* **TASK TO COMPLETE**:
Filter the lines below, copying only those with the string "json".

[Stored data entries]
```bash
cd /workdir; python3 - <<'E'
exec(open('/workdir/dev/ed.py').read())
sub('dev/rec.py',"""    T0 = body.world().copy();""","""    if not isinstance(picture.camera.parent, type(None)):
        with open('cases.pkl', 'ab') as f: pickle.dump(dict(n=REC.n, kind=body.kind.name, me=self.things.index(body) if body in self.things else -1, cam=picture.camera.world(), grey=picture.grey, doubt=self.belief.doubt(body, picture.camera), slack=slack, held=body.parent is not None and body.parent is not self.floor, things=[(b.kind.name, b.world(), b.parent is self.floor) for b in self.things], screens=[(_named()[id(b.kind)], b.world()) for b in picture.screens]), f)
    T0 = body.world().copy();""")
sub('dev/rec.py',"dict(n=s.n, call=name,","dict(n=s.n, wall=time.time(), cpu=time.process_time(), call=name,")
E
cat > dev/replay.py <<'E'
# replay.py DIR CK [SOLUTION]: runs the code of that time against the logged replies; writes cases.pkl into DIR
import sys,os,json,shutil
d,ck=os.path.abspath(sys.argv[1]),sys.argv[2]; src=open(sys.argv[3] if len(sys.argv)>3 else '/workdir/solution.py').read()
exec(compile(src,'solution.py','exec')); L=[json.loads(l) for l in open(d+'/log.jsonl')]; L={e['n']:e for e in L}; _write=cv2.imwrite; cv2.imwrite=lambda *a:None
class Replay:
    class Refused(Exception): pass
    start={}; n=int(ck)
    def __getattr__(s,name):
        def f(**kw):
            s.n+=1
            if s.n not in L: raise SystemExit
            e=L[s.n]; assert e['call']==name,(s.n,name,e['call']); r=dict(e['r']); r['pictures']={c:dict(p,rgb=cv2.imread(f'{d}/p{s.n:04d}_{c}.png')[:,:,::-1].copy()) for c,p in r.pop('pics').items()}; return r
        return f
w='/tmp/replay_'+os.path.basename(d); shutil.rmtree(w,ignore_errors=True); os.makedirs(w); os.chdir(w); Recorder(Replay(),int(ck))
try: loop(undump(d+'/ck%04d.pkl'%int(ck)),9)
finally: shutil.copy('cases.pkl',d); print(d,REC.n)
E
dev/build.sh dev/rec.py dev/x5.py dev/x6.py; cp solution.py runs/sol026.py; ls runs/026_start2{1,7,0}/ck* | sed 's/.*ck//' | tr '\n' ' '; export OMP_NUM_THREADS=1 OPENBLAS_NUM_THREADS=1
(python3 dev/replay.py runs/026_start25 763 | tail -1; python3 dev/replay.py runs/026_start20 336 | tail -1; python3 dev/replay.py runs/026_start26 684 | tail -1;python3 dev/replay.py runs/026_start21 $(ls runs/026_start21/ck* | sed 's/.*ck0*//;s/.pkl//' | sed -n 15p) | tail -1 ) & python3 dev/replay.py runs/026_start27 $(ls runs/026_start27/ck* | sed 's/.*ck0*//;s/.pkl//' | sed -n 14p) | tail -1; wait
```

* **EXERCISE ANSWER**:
import sys,os,json,shutil
exec(compile(src,'solution.py','exec')); L=[json.loads(l) for l in open(d+'/log.jsonl')]; L={e['n']:e for e in L}; _write=cv2.imwrite; cv2.imwrite=lambda *a:None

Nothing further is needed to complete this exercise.